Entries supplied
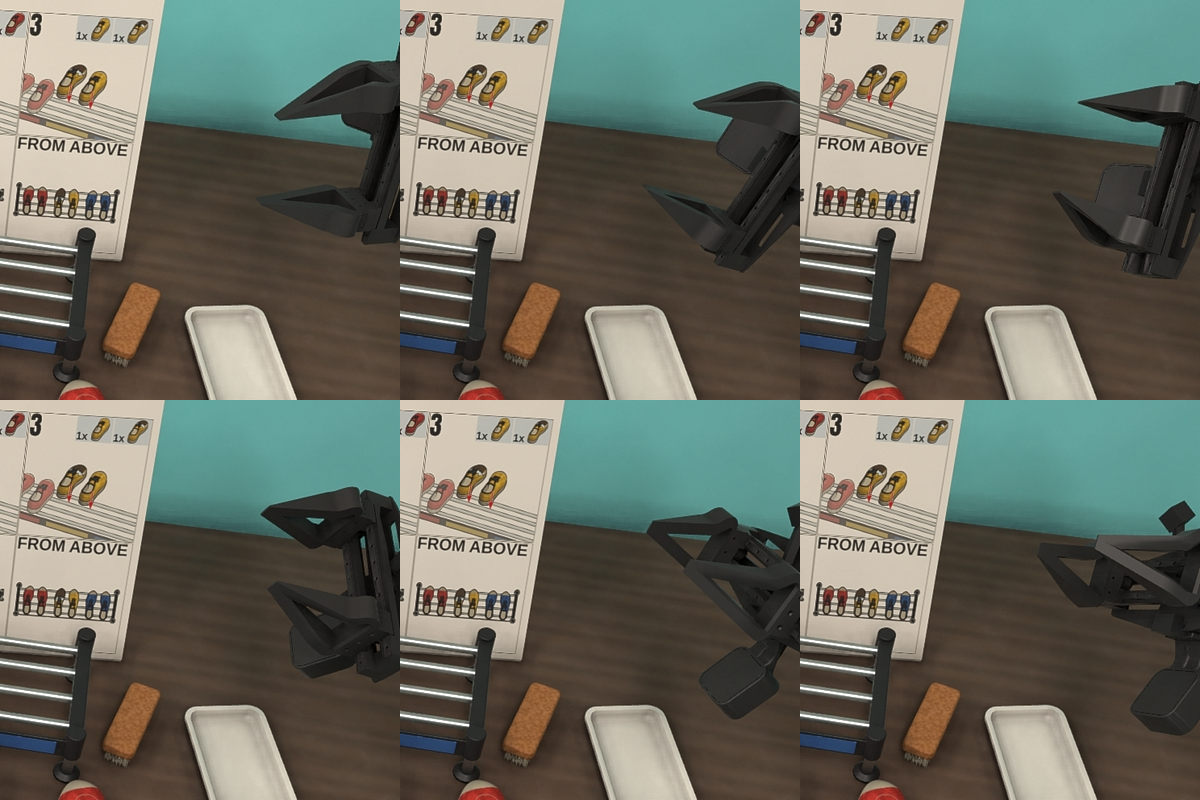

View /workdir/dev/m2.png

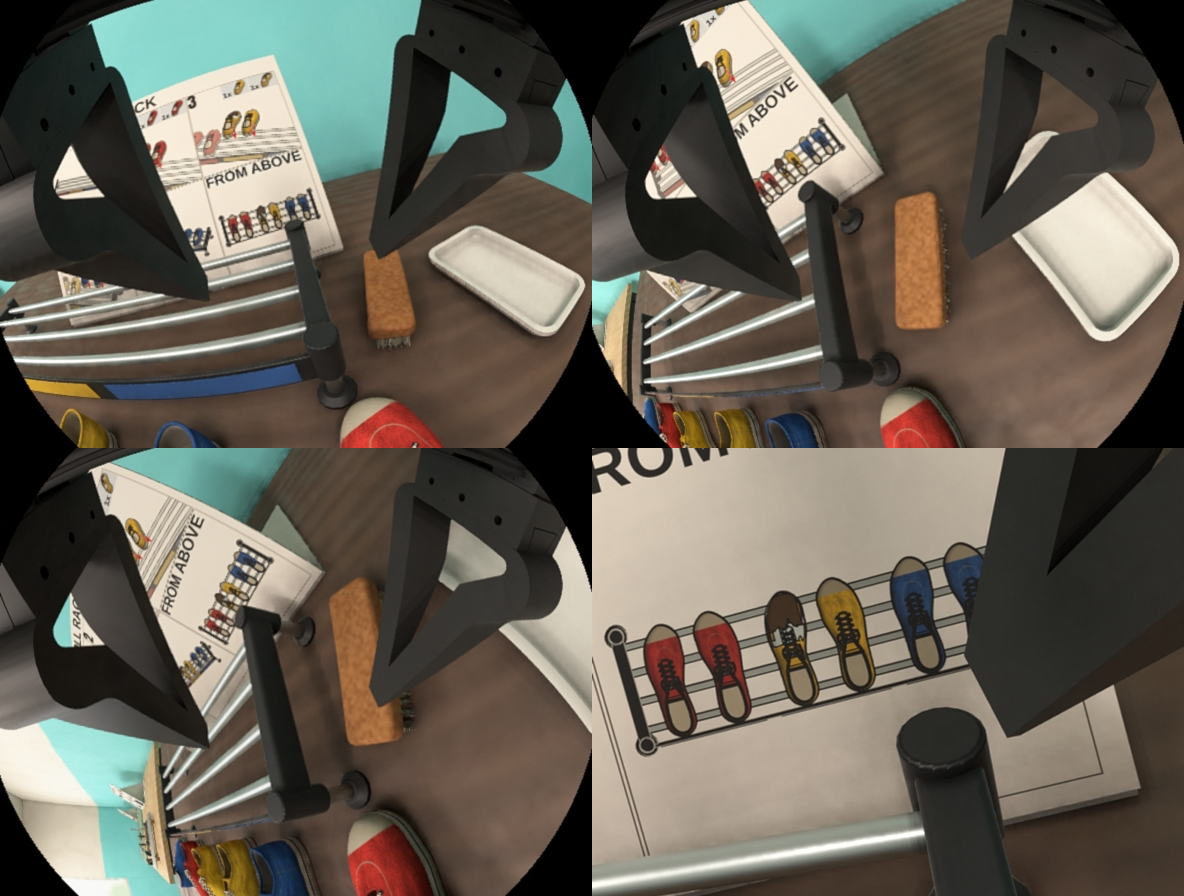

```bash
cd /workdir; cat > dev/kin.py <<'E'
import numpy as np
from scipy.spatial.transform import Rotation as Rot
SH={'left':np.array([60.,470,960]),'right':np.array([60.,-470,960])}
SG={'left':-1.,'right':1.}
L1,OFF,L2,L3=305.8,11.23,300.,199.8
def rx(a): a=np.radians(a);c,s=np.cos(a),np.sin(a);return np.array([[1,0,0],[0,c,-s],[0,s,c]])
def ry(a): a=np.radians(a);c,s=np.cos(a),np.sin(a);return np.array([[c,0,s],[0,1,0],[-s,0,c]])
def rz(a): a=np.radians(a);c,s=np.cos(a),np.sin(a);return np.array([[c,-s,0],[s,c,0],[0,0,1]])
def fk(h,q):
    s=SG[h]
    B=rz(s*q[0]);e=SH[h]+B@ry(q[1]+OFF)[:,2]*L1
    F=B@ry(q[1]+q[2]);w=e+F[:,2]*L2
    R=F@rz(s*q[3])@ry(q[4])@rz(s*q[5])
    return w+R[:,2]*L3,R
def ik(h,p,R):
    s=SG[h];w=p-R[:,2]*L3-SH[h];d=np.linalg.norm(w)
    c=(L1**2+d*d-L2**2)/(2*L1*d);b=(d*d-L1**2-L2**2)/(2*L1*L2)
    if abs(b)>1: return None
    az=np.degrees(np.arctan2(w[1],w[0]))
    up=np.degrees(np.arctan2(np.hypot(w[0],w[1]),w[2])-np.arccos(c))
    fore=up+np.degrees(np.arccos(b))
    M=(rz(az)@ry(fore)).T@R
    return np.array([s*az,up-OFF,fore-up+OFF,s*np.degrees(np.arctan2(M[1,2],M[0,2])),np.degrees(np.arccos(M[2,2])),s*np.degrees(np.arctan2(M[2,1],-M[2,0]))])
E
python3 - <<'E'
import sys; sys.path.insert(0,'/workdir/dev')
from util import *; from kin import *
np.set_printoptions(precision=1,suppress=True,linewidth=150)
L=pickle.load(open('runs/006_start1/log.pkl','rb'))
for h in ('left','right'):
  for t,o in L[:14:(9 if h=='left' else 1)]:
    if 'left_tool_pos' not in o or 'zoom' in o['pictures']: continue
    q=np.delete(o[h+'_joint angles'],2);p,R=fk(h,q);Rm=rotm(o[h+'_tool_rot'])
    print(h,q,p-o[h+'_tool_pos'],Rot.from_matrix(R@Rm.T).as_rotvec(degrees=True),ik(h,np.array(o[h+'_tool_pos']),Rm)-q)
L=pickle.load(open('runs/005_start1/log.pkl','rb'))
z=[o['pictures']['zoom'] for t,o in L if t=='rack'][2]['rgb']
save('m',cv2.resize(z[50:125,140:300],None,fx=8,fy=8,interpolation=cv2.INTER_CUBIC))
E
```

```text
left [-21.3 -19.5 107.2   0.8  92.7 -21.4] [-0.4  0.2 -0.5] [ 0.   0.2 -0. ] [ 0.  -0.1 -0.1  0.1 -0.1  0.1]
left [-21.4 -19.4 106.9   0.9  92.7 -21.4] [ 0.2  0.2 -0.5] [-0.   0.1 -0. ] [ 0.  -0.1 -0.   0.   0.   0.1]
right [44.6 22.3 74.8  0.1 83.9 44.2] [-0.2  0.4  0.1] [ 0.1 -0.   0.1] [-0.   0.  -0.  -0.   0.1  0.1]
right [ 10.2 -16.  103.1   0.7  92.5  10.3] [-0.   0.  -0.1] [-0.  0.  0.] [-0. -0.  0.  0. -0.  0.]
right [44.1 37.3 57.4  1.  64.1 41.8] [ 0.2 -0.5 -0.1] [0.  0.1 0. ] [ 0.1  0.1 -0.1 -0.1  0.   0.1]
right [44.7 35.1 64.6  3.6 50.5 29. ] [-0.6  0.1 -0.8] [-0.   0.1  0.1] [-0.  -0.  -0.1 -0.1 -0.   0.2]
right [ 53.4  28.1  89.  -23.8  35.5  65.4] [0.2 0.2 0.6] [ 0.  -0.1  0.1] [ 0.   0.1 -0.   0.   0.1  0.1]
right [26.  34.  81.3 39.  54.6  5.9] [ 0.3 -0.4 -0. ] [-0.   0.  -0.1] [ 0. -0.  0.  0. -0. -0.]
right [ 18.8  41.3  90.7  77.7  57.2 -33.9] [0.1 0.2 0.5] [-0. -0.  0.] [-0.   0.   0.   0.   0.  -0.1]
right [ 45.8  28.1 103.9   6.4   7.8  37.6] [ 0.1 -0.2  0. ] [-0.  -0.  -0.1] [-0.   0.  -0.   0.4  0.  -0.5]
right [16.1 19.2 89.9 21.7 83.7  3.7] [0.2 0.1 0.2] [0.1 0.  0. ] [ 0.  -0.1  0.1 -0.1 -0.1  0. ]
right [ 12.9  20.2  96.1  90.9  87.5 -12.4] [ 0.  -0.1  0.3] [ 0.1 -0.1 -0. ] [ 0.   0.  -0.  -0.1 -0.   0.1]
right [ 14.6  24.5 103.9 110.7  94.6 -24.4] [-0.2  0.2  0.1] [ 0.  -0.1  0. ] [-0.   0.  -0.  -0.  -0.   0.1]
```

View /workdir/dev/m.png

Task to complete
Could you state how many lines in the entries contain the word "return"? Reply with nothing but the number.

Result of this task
6